I do believe that you are talking about filial imprinting, in which a young animal acquires several of its behavioral characteristics from its parent. It is most obvious in nidifugous birds, which imprint on their parents and then follow them around.


It was first reported in domestic chickens, by the 19th-century amateur biologist Douglas Spalding and was rediscovered by the early ethologist Oskar Heinroth, and studied extensively and popularised by his disciple Konrad Lorenz working with greylag geese.
Lorenz demonstrated how incubator-hatched geese would imprint on the first suitable moving stimulus they saw within what he called a "critical period" between 13–16 hours shortly after hatching.
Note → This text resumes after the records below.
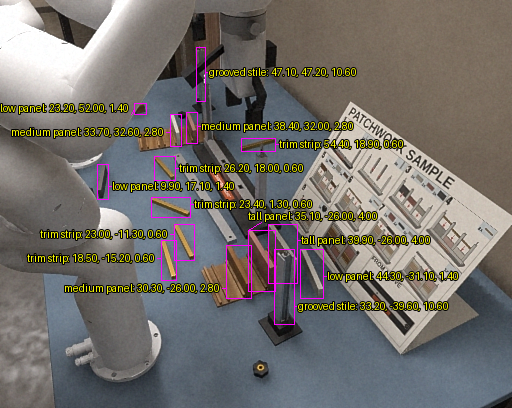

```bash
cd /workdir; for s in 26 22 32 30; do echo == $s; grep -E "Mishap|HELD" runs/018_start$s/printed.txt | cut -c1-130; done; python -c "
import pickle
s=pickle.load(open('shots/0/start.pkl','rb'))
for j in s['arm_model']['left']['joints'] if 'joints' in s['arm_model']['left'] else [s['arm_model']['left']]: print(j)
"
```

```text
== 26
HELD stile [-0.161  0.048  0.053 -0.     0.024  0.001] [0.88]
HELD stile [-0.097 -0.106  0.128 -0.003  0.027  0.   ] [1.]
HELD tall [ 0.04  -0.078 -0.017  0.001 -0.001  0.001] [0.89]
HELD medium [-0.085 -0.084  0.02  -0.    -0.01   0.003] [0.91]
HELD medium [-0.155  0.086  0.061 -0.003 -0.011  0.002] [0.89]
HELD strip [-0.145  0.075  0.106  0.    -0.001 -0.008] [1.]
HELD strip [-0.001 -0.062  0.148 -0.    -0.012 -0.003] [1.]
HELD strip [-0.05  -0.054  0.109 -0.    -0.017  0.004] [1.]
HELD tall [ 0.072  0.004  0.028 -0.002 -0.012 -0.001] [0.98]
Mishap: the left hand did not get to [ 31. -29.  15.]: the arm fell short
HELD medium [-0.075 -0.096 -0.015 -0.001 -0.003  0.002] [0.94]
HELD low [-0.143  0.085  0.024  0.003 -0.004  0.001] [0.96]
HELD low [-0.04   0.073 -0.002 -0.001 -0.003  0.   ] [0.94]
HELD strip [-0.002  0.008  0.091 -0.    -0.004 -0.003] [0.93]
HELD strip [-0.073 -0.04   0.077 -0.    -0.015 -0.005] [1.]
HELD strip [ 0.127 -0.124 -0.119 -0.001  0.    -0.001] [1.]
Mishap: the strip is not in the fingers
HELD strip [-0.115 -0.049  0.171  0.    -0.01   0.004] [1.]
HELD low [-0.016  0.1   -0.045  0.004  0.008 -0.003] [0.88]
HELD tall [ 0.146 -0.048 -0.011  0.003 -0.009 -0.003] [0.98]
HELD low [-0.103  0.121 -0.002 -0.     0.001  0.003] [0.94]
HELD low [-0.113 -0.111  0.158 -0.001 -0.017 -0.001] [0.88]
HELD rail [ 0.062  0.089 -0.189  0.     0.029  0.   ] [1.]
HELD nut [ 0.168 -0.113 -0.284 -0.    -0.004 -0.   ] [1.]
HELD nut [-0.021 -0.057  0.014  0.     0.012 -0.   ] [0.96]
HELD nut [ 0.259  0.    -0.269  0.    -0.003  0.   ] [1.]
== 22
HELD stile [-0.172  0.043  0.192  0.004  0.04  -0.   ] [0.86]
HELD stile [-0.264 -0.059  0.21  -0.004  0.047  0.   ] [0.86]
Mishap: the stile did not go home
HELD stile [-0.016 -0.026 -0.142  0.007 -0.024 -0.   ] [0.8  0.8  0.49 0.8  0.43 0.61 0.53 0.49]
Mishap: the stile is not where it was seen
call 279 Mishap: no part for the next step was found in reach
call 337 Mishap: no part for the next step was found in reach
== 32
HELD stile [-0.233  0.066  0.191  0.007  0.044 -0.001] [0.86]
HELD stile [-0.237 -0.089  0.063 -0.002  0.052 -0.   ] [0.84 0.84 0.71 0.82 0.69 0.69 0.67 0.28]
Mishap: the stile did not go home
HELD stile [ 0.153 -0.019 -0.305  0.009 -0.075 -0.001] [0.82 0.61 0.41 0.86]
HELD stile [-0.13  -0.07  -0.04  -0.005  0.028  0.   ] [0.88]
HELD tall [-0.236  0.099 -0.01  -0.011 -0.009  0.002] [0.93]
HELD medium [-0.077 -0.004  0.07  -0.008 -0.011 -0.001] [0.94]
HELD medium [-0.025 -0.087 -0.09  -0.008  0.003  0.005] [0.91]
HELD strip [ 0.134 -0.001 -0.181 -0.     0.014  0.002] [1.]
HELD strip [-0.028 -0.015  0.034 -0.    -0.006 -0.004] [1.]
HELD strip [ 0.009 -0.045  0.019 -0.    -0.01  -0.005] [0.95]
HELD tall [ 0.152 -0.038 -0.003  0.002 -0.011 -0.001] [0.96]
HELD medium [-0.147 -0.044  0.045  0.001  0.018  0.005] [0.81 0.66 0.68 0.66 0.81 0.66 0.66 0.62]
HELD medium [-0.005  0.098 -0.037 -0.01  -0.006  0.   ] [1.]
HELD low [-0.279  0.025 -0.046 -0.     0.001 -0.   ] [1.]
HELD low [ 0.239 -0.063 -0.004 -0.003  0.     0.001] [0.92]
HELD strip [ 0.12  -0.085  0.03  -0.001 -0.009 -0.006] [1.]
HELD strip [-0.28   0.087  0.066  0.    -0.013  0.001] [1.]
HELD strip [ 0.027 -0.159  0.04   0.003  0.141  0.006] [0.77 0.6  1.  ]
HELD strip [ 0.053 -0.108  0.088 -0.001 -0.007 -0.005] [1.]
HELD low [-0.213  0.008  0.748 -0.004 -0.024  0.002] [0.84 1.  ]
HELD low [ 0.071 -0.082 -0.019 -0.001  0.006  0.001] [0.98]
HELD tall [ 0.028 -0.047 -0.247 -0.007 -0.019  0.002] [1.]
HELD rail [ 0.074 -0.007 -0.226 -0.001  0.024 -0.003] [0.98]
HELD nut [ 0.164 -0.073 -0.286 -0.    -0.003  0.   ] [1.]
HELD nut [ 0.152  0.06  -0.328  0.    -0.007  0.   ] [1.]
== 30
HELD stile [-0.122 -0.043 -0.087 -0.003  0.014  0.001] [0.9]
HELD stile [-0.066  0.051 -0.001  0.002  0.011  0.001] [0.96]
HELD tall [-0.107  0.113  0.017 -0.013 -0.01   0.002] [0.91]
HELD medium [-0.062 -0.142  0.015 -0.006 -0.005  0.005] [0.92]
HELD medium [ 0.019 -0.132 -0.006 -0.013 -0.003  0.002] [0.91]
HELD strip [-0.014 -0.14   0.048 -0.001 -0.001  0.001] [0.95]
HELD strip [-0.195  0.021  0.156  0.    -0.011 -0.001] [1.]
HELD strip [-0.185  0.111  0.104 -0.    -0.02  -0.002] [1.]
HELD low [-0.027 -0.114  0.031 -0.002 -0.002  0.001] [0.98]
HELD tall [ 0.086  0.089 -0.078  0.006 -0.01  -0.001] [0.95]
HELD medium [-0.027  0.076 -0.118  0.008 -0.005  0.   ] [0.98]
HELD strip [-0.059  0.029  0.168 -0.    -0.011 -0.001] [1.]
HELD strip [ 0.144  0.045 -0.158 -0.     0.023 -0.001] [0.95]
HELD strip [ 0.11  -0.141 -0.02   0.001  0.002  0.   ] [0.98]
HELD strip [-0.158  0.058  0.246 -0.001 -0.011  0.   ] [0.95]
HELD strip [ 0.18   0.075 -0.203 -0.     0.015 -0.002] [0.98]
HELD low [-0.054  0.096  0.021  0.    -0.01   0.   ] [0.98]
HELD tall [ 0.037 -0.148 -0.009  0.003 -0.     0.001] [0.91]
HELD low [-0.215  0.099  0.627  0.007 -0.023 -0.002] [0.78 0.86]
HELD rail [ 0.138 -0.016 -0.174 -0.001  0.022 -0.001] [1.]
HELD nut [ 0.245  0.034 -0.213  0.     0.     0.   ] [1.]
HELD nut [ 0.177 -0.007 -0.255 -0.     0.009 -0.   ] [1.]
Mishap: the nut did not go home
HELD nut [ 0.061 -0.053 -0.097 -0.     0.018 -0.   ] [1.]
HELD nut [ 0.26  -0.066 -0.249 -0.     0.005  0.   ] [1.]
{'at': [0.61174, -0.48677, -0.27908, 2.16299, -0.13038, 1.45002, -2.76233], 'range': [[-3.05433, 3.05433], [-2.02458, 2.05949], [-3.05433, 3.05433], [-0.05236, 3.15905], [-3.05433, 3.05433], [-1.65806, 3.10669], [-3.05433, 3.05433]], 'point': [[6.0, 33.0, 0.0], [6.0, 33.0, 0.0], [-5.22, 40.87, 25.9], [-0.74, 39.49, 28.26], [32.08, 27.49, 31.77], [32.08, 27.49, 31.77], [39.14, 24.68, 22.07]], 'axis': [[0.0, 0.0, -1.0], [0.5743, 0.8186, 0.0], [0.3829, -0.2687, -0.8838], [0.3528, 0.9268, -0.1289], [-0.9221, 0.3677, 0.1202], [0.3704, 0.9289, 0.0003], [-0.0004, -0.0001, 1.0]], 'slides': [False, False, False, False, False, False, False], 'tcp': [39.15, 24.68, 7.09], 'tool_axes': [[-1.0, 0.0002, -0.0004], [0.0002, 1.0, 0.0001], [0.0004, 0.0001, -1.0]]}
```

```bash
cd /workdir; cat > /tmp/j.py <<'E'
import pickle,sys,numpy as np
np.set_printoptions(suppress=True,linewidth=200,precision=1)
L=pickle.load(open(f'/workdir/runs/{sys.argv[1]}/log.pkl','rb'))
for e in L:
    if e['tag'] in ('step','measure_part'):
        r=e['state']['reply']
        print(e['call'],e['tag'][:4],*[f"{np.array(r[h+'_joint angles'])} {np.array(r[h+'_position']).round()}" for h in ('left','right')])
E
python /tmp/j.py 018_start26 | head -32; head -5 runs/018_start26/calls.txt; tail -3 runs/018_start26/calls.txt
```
Most notably, the goslings would imprint on Lorenz himself (more specifically, on his wading boots), and he is often depicted being followed by a gaggle of geese who had imprinted on him.
Filial imprinting is not restricted to animals that are able to follow their parents, however; in child development the term is used to refer to the process by which a baby learns who its mother and father are. The process is recognised as beginning in the womb, when the unborn baby starts to recognise its parents' voices. (courtesy of Wikipedia Filial Imprinting )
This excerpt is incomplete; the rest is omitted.